Chris Smith, tecladista de Smile, en el documental Days Of Our Lives. “Yo entré al bar y él se veía deprimido, con las manos en el rostro, le pregunté qué le pasaba y me dijo que ya no sería una pop star, se paró muy lentamente y me dijo… ‘seré una leyenda’”.

El intérprete era, coloquialmente hablando, alguien estirado, venía de una familia pudiente, le gustaba el ballet y disfrutaba la opera por eso al hacer rock, lo hizo a su modo, con esos toques histriónicos que hicieron pensar a la crítica que era exagerado, la referencia a esta premisa es, sin duda, Bohemian Rhapsody, tema que antes de ser realizado ya existía en la cabeza de Mercury;  él determinó su forma y ejecución, muchas veces sin que sus compañeros entendieran de qué se trataba. Se grabó con seis secciones muchos la clasifican como una ópera en rock.

Queen, su creación

Su afición por la música que hacía Brian May (guitarra), Roger Taylor (baterista), con la banda Smile, cuando era liderada por el vocalista Tim Staffell, fue ese primer guiño.
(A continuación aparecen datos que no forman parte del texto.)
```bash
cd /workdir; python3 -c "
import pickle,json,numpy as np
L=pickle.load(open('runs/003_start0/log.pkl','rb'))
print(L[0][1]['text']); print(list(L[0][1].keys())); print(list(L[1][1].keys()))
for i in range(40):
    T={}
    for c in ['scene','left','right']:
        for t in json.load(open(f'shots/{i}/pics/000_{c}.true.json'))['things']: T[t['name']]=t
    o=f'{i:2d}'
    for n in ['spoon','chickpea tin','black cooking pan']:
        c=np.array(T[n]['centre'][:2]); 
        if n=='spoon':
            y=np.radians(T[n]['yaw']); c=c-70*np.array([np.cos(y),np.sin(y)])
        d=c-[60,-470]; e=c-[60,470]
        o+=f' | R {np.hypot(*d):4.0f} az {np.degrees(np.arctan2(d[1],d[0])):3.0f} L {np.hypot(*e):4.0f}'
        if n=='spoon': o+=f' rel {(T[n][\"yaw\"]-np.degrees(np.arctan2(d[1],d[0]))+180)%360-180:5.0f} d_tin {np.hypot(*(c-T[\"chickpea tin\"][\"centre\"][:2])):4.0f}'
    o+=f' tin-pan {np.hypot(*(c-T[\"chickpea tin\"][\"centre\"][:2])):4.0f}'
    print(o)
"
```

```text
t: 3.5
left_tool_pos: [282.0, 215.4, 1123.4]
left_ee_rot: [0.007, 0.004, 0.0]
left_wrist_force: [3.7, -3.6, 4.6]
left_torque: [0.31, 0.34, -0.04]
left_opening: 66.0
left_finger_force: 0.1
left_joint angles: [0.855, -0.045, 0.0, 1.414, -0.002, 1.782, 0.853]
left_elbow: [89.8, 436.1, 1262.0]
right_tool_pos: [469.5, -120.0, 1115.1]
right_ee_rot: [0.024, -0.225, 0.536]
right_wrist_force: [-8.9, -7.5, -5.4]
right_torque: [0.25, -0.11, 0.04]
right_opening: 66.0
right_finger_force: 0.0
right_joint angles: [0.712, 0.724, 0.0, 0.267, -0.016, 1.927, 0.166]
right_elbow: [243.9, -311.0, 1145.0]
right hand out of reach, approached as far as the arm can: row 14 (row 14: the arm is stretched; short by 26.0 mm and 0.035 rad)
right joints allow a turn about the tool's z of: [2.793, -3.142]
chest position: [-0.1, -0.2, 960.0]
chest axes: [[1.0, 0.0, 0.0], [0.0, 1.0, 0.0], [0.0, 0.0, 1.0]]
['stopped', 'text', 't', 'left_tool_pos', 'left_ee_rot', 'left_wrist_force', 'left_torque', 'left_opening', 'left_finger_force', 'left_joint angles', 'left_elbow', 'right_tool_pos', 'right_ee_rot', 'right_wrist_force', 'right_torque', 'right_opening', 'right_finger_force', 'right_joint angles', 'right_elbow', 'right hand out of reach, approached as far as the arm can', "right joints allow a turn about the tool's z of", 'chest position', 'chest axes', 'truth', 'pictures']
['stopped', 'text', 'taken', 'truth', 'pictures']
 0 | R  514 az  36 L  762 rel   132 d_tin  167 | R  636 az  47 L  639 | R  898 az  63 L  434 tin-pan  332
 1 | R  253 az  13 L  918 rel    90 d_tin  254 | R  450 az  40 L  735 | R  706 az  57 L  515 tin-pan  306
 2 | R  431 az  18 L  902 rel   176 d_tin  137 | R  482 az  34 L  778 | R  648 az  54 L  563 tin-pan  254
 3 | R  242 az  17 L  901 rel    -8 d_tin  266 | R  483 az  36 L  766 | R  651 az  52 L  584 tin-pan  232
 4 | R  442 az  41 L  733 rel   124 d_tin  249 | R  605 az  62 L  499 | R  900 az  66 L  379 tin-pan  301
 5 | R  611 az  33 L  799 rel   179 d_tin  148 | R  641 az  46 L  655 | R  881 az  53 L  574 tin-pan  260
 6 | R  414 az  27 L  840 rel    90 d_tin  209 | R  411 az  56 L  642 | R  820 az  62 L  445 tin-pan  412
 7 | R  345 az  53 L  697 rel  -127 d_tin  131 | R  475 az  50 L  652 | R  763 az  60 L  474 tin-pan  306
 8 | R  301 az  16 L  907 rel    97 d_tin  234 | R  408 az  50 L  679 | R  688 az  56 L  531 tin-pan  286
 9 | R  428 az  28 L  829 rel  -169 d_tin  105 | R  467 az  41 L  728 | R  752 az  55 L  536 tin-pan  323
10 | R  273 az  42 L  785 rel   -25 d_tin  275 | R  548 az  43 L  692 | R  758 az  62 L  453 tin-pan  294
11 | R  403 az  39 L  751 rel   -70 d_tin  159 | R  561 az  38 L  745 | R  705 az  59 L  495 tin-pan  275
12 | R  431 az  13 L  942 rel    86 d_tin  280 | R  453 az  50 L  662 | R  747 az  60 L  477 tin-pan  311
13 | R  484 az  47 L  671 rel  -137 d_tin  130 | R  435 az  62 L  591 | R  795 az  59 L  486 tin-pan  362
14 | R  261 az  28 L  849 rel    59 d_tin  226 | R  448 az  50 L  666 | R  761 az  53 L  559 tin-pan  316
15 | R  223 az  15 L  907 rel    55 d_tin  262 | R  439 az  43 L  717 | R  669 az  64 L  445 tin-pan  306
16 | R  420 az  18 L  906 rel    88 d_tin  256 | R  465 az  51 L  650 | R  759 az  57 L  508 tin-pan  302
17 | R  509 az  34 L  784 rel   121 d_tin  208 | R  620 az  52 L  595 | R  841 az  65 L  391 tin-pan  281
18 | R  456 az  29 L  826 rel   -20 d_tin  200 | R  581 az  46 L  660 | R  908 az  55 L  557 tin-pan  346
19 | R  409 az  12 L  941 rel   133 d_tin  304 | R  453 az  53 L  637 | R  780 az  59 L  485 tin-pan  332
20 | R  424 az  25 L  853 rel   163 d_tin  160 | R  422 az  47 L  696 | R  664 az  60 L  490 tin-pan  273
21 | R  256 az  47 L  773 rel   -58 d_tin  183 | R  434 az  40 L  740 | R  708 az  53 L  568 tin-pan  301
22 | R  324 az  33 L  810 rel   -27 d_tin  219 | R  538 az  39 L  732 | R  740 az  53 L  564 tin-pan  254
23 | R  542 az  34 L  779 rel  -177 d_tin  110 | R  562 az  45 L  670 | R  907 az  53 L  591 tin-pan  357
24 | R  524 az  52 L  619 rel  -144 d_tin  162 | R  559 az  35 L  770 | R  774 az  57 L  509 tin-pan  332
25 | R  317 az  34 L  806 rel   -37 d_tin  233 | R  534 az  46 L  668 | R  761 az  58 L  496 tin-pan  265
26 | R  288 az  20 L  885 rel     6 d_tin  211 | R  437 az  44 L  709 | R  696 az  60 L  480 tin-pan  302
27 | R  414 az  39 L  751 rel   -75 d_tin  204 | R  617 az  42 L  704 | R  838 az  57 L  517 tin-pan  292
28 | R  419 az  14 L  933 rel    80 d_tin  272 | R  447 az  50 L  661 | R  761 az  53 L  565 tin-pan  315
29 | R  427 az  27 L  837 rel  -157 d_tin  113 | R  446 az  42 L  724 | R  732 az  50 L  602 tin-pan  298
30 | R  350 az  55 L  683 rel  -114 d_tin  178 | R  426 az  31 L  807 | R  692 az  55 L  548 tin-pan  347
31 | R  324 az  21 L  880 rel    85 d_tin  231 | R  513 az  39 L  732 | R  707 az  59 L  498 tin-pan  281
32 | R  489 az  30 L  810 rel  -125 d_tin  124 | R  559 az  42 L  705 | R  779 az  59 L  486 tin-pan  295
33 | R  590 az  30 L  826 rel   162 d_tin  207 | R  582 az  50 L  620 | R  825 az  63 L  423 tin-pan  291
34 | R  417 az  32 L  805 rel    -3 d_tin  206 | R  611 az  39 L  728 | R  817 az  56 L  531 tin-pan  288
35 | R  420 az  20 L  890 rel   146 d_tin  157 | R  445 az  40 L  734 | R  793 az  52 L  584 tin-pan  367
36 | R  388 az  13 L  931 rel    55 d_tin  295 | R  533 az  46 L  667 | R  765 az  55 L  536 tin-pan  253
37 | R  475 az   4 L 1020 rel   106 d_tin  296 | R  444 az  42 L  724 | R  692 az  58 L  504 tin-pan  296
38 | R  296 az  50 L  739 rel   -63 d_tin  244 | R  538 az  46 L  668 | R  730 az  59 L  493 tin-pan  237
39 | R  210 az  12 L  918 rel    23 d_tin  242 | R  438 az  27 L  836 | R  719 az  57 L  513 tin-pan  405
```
No se puede decir que esperó sigiloso a que Tim dejará de ser el vocalista para manifestar su deseo de ser parte de la agrupación, pero ese movimiento lo puso en el justo lugar. El Logo y el nombre de la banda: Queen, corrieron por su cuenta. El resto se resume en 13 discos de estudio desde 1973 hasta 1991, (año de la muerte del destacado cantante). Y el disco póstumo Made in Heaven, (1995); siete álbumes de las más emblemáticas presentaciones de la agrupación, entre ellas los conciertos en el estadio de Wembley, donde colmó el lugar,  y son considerados los más multitudinarios realizados por una banda en Londres.